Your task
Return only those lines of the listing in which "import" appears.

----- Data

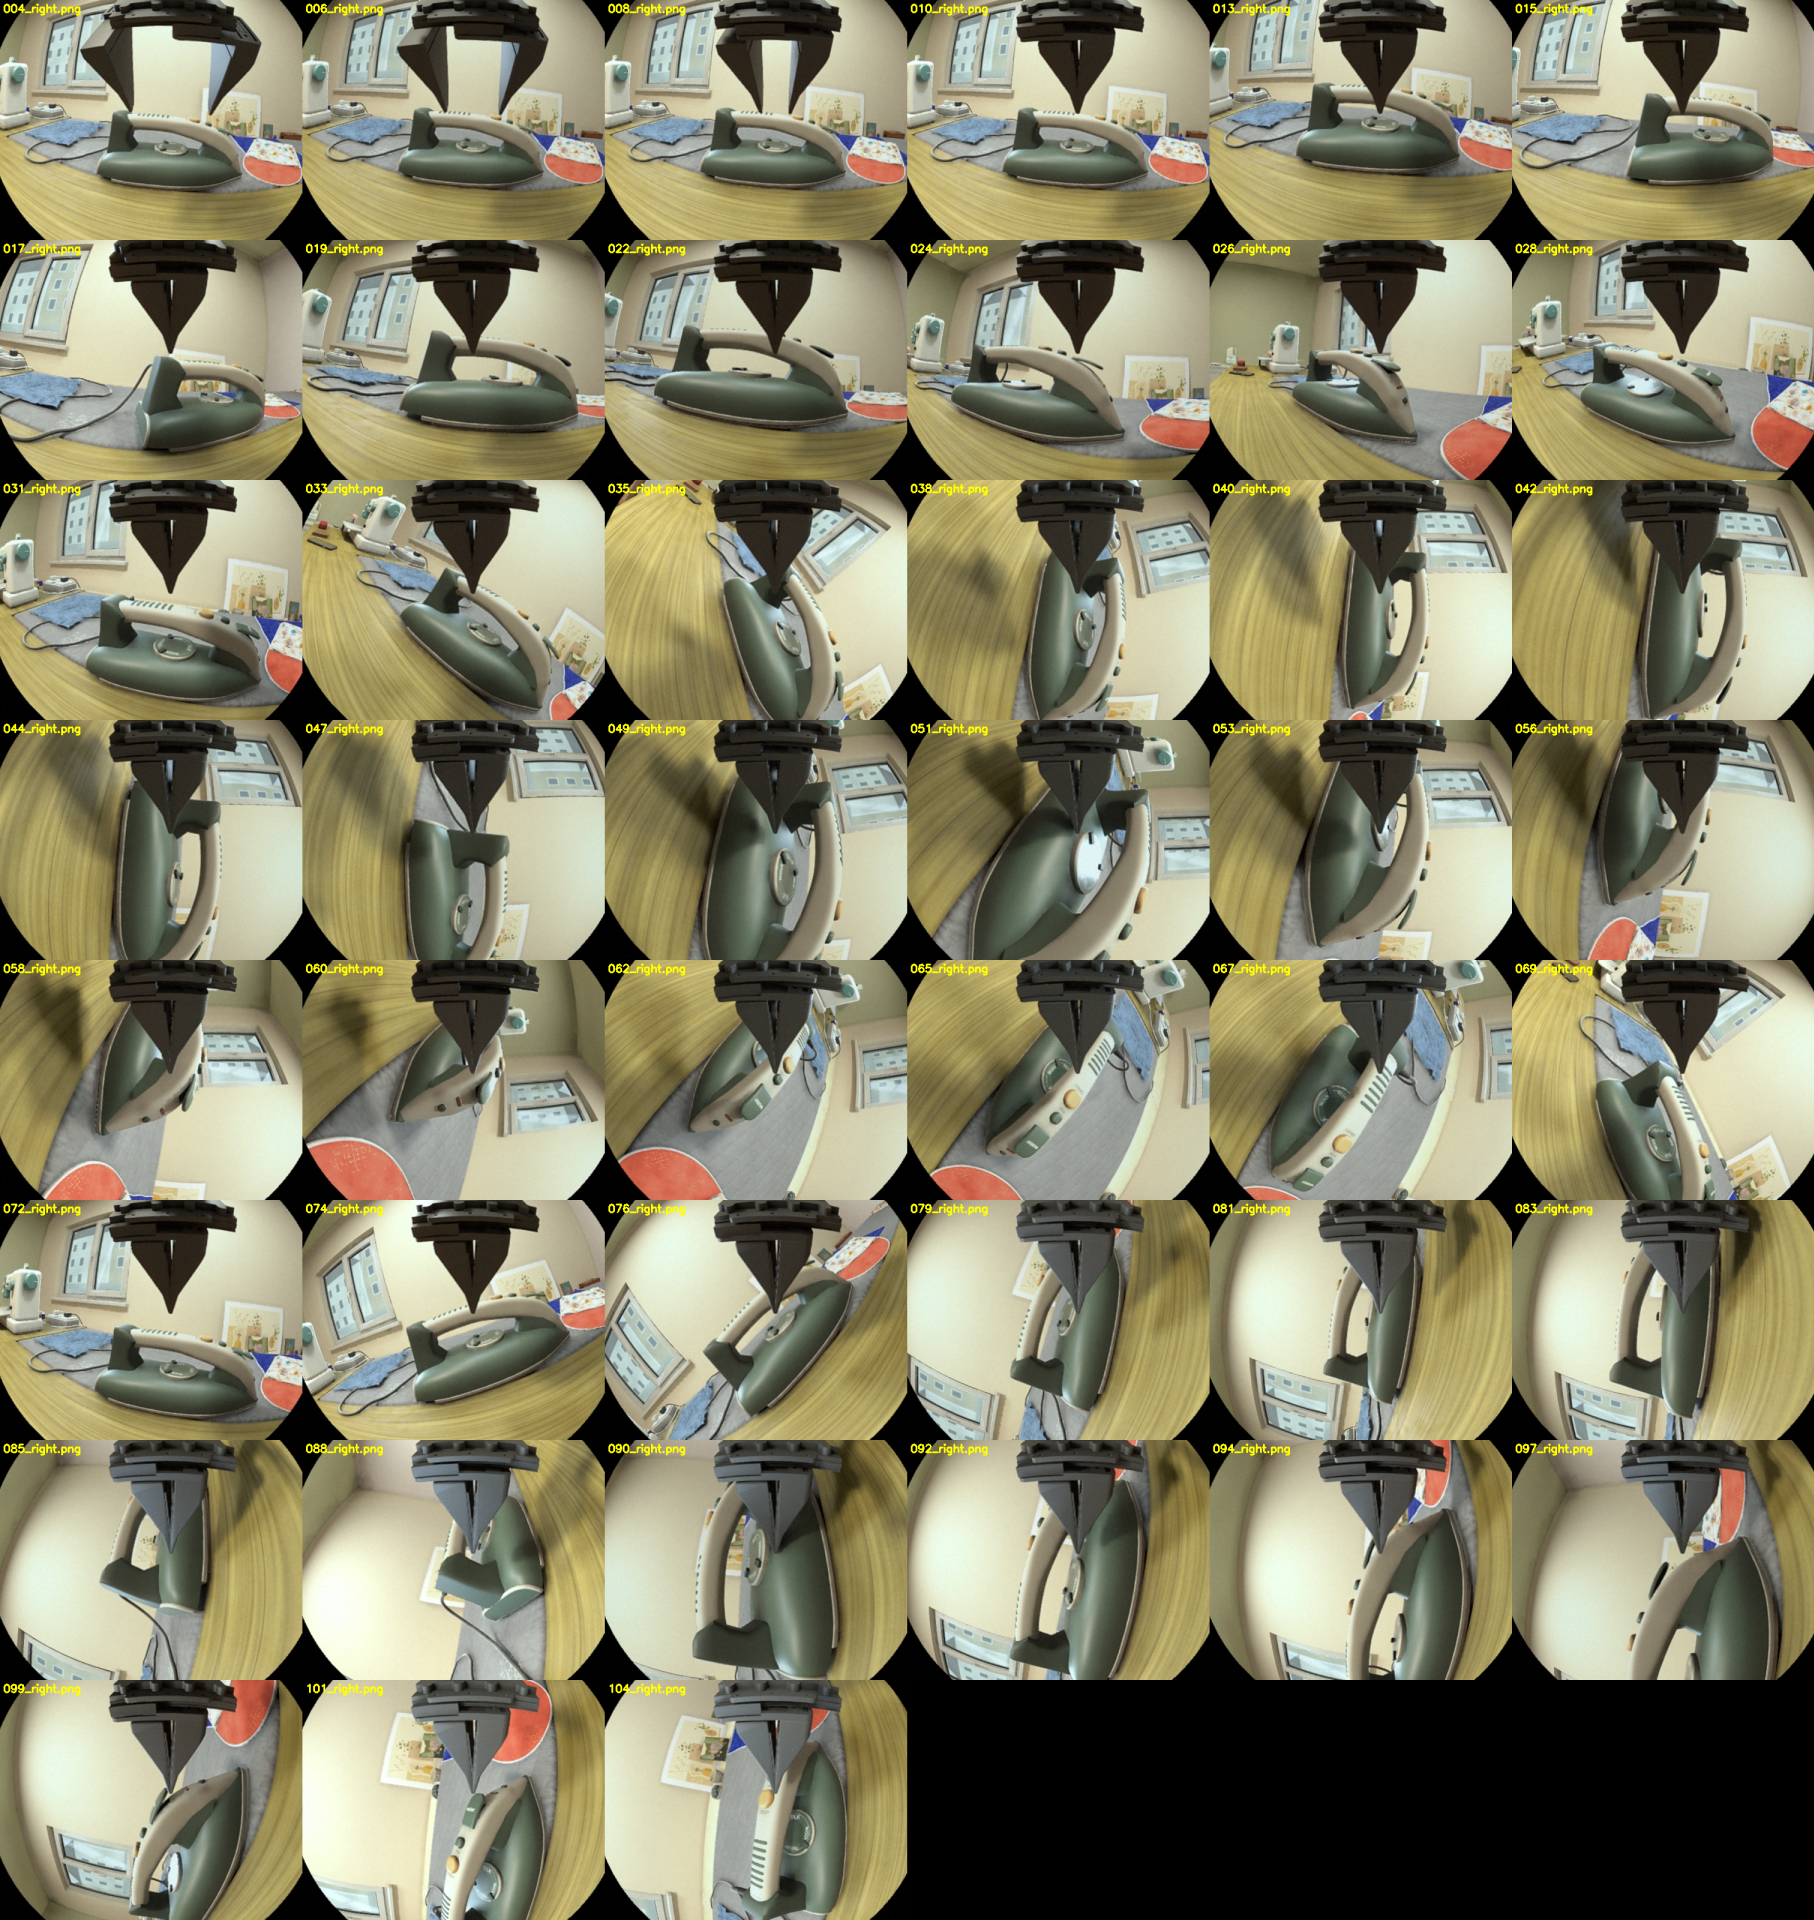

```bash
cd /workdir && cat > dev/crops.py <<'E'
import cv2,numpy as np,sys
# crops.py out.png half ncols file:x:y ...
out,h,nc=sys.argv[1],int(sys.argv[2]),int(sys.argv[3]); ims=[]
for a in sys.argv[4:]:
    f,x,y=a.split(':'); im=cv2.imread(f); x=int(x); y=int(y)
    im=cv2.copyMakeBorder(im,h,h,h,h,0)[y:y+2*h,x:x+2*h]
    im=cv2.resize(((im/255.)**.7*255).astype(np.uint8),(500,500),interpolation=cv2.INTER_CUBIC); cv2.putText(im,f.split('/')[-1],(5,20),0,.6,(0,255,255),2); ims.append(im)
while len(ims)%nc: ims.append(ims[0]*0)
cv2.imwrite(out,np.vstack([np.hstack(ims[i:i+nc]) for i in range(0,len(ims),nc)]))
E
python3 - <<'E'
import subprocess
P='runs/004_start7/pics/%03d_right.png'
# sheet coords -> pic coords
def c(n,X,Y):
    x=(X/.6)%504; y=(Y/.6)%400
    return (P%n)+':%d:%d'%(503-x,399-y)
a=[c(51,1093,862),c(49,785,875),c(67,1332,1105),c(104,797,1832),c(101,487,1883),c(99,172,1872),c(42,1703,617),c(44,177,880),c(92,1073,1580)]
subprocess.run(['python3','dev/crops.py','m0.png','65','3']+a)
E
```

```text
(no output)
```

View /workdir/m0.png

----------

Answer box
import cv2,numpy as np,sys
import subprocess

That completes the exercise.